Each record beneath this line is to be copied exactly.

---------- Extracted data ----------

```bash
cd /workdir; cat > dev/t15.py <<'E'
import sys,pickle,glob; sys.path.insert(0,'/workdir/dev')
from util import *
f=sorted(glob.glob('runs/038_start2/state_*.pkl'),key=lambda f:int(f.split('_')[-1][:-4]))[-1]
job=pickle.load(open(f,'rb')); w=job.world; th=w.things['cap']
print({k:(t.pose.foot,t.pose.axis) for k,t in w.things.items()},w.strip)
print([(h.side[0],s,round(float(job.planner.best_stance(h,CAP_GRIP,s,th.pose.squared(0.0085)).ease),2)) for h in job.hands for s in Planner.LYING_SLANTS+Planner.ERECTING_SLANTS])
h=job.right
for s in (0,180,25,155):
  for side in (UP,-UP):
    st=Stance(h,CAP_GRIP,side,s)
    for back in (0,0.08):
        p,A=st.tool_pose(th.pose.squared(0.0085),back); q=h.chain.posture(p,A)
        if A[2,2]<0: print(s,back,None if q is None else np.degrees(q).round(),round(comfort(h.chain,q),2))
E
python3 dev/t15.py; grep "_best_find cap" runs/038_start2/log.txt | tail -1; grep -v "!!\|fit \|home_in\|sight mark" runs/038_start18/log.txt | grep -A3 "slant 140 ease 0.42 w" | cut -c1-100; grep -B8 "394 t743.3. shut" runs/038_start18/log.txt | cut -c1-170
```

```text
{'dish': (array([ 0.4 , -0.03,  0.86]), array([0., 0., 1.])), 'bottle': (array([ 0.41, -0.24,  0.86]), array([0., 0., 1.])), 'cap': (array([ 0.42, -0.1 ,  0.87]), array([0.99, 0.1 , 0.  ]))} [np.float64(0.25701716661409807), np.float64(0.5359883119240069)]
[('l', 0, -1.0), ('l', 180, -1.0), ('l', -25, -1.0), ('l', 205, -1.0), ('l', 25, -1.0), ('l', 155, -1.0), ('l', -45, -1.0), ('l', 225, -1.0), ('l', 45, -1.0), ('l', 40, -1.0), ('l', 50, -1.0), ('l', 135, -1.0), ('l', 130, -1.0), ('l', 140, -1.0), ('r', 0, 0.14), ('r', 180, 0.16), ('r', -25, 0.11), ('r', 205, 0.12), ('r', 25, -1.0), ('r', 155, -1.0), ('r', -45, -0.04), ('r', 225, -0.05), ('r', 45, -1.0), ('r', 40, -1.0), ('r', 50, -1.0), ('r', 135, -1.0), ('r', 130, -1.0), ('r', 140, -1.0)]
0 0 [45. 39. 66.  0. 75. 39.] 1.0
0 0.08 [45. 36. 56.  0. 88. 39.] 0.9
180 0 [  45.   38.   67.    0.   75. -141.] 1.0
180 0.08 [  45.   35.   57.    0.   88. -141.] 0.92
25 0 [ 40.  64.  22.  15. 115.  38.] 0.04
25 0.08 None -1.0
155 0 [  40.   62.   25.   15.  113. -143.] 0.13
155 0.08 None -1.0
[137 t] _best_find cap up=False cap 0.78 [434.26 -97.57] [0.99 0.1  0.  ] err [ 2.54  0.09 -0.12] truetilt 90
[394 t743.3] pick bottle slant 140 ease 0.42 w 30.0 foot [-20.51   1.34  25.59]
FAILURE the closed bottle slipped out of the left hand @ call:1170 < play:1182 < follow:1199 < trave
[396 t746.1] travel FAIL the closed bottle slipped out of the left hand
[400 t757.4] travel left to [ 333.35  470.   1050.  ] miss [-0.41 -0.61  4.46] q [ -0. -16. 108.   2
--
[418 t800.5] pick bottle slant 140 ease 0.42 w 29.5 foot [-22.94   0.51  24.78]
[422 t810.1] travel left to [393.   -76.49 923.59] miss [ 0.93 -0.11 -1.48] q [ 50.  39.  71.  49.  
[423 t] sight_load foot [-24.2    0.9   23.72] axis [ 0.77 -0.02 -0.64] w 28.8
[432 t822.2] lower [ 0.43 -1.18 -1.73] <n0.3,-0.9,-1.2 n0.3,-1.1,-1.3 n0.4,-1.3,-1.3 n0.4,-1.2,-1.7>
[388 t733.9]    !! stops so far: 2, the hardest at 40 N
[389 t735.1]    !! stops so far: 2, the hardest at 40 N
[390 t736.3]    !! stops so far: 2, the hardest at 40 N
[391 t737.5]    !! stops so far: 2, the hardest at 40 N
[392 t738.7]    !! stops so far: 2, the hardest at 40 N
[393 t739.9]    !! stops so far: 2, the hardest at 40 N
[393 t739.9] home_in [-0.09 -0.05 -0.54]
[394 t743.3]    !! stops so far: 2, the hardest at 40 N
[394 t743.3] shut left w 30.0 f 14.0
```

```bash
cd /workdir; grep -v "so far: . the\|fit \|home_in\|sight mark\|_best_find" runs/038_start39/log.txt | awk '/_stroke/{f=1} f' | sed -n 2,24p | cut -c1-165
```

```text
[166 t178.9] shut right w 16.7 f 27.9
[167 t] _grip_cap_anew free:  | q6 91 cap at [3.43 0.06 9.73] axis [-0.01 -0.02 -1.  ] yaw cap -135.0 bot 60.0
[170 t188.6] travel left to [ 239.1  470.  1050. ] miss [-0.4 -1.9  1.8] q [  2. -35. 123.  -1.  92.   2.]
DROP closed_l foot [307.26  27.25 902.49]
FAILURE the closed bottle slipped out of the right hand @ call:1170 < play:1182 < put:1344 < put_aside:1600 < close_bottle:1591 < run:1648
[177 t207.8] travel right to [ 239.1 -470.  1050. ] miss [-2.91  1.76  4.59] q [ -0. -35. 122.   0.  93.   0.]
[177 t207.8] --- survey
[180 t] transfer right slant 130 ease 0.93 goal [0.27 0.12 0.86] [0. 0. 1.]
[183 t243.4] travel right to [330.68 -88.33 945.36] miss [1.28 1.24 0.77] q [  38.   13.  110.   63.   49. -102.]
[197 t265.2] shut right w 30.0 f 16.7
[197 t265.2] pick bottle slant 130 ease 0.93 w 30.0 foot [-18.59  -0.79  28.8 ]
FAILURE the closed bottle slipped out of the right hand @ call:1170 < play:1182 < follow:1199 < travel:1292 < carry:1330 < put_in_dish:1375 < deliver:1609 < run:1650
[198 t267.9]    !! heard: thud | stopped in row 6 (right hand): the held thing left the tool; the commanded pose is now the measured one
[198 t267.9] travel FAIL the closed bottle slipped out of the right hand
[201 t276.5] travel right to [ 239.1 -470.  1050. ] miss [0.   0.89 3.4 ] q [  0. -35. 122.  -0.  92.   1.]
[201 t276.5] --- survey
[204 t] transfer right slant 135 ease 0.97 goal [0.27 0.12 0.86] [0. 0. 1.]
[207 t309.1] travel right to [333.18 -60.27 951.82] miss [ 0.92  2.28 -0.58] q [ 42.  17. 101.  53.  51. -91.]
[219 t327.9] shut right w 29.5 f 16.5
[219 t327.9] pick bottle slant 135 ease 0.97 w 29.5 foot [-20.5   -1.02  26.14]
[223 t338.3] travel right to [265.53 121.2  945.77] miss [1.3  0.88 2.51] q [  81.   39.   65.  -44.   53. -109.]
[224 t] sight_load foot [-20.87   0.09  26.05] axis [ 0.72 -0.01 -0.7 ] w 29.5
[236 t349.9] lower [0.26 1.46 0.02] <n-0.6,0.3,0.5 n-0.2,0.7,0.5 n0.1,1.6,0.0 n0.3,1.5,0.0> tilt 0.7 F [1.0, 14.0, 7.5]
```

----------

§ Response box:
```bash
cd /workdir; cat > dev/t15.py <<'E'
import sys,pickle,glob; sys.path.insert(0,'/workdir/dev')
from util import *
f=sorted(glob.glob('runs/038_start2/state_*.pkl'),key=lambda f:int(f.split('_')[-1][:-4]))[-1]
job=pickle.load(open(f,'rb')); w=job.world; th=w.things['cap']
print({k:(t.pose.foot,t.pose.axis) for k,t in w.things.items()},w.strip)
print([(h.side[0],s,round(float(job.planner.best_stance(h,CAP_GRIP,s,th.pose.squared(0.0085)).ease),2)) for h in job.hands for s in Planner.LYING_SLANTS+Planner.ERECTING_SLANTS])
h=job.right
for s in (0,180,25,155):
  for side in (UP,-UP):
    st=Stance(h,CAP_GRIP,side,s)
    for back in (0,0.08):
        p,A=st.tool_pose(th.pose.squared(0.0085),back); q=h.chain.posture(p,A)
        if A[2,2]<0: print(s,back,None if q is None else np.degrees(q).round(),round(comfort(h.chain,q),2))
E
python3 dev/t15.py; grep "_best_find cap" runs/038_start2/log.txt | tail -1; grep -v "!!\|fit \|home_in\|sight mark" runs/038_start18/log.txt | grep -A3 "slant 140 ease 0.42 w" | cut -c1-100; grep -B8 "394 t743.3. shut" runs/038_start18/log.txt | cut -c1-170
```

```text
{'dish': (array([ 0.4 , -0.03,  0.86]), array([0., 0., 1.])), 'bottle': (array([ 0.41, -0.24,  0.86]), array([0., 0., 1.])), 'cap': (array([ 0.42, -0.1 ,  0.87]), array([0.99, 0.1 , 0.  ]))} [np.float64(0.25701716661409807), np.float64(0.5359883119240069)]
[('l', 0, -1.0), ('l', 180, -1.0), ('l', -25, -1.0), ('l', 205, -1.0), ('l', 25, -1.0), ('l', 155, -1.0), ('l', -45, -1.0), ('l', 225, -1.0), ('l', 45, -1.0), ('l', 40, -1.0), ('l', 50, -1.0), ('l', 135, -1.0), ('l', 130, -1.0), ('l', 140, -1.0), ('r', 0, 0.14), ('r', 180, 0.16), ('r', -25, 0.11), ('r', 205, 0.12), ('r', 25, -1.0), ('r', 155, -1.0), ('r', -45, -0.04), ('r', 225, -0.05), ('r', 45, -1.0), ('r', 40, -1.0), ('r', 50, -1.0), ('r', 135, -1.0), ('r', 130, -1.0), ('r', 140, -1.0)]
0 0 [45. 39. 66.  0. 75. 39.] 1.0
0 0.08 [45. 36. 56.  0. 88. 39.] 0.9
180 0 [  45.   38.   67.    0.   75. -141.] 1.0
180 0.08 [  45.   35.   57.    0.   88. -141.] 0.92
25 0 [ 40.  64.  22.  15. 115.  38.] 0.04
25 0.08 None -1.0
155 0 [  40.   62.   25.   15.  113. -143.] 0.13
155 0.08 None -1.0
[137 t] _best_find cap up=False cap 0.78 [434.26 -97.57] [0.99 0.1  0.  ] err [ 2.54  0.09 -0.12] truetilt 90
[394 t743.3] pick bottle slant 140 ease 0.42 w 30.0 foot [-20.51   1.34  25.59]
FAILURE the closed bottle slipped out of the left hand @ call:1170 < play:1182 < follow:1199 < trave
[396 t746.1] travel FAIL the closed bottle slipped out of the left hand
[400 t757.4] travel left to [ 333.35  470.   1050.  ] miss [-0.41 -0.61  4.46] q [ -0. -16. 108.   2
--
[418 t800.5] pick bottle slant 140 ease 0.42 w 29.5 foot [-22.94   0.51  24.78]
[422 t810.1] travel left to [393.   -76.49 923.59] miss [ 0.93 -0.11 -1.48] q [ 50.  39.  71.  49.  
[423 t] sight_load foot [-24.2    0.9   23.72] axis [ 0.77 -0.02 -0.64] w 28.8
[432 t822.2] lower [ 0.43 -1.18 -1.73] <n0.3,-0.9,-1.2 n0.3,-1.1,-1.3 n0.4,-1.3,-1.3 n0.4,-1.2,-1.7>
[388 t733.9]    !! stops so far: 2, the hardest at 40 N
[389 t735.1]    !! stops so far: 2, the hardest at 40 N
[390 t736.3]    !! stops so far: 2, the hardest at 40 N
[391 t737.5]    !! stops so far: 2, the hardest at 40 N
[392 t738.7]    !! stops so far: 2, the hardest at 40 N
[393 t739.9]    !! stops so far: 2, the hardest at 40 N
[393 t739.9] home_in [-0.09 -0.05 -0.54]
[394 t743.3]    !! stops so far: 2, the hardest at 40 N
[394 t743.3] shut left w 30.0 f 14.0
```

```bash
cd /workdir; grep -v "so far: . the\|fit \|home_in\|sight mark\|_best_find" runs/038_start39/log.txt | awk '/_stroke/{f=1} f' | sed -n 2,24p | cut -c1-165
```

```text
[166 t178.9] shut right w 16.7 f 27.9
[167 t] _grip_cap_anew free:  | q6 91 cap at [3.43 0.06 9.73] axis [-0.01 -0.02 -1.  ] yaw cap -135.0 bot 60.0
[170 t188.6] travel left to [ 239.1  470.  1050. ] miss [-0.4 -1.9  1.8] q [  2. -35. 123.  -1.  92.   2.]
DROP closed_l foot [307.26  27.25 902.49]
FAILURE the closed bottle slipped out of the right hand @ call:1170 < play:1182 < put:1344 < put_aside:1600 < close_bottle:1591 < run:1648
[177 t207.8] travel right to [ 239.1 -470.  1050. ] miss [-2.91  1.76  4.59] q [ -0. -35. 122.   0.  93.   0.]
[177 t207.8] --- survey
[180 t] transfer right slant 130 ease 0.93 goal [0.27 0.12 0.86] [0. 0. 1.]
[183 t243.4] travel right to [330.68 -88.33 945.36] miss [1.28 1.24 0.77] q [  38.   13.  110.   63.   49. -102.]
[197 t265.2] shut right w 30.0 f 16.7
[197 t265.2] pick bottle slant 130 ease 0.93 w 30.0 foot [-18.59  -0.79  28.8 ]
FAILURE the closed bottle slipped out of the right hand @ call:1170 < play:1182 < follow:1199 < travel:1292 < carry:1330 < put_in_dish:1375 < deliver:1609 < run:1650
[198 t267.9]    !! heard: thud | stopped in row 6 (right hand): the held thing left the tool; the commanded pose is now the measured one
[198 t267.9] travel FAIL the closed bottle slipped out of the right hand
[201 t276.5] travel right to [ 239.1 -470.  1050. ] miss [0.   0.89 3.4 ] q [  0. -35. 122.  -0.  92.   1.]
[201 t276.5] --- survey
[204 t] transfer right slant 135 ease 0.97 goal [0.27 0.12 0.86] [0. 0. 1.]
[207 t309.1] travel right to [333.18 -60.27 951.82] miss [ 0.92  2.28 -0.58] q [ 42.  17. 101.  53.  51. -91.]
[219 t327.9] shut right w 29.5 f 16.5
[219 t327.9] pick bottle slant 135 ease 0.97 w 29.5 foot [-20.5   -1.02  26.14]
[223 t338.3] travel right to [265.53 121.2  945.77] miss [1.3  0.88 2.51] q [  81.   39.   65.  -44.   53. -109.]
[224 t] sight_load foot [-20.87   0.09  26.05] axis [ 0.72 -0.01 -0.7 ] w 29.5
[236 t349.9] lower [0.26 1.46 0.02] <n-0.6,0.3,0.5 n-0.2,0.7,0.5 n0.1,1.6,0.0 n0.3,1.5,0.0> tilt 0.7 F [1.0, 14.0, 7.5]
```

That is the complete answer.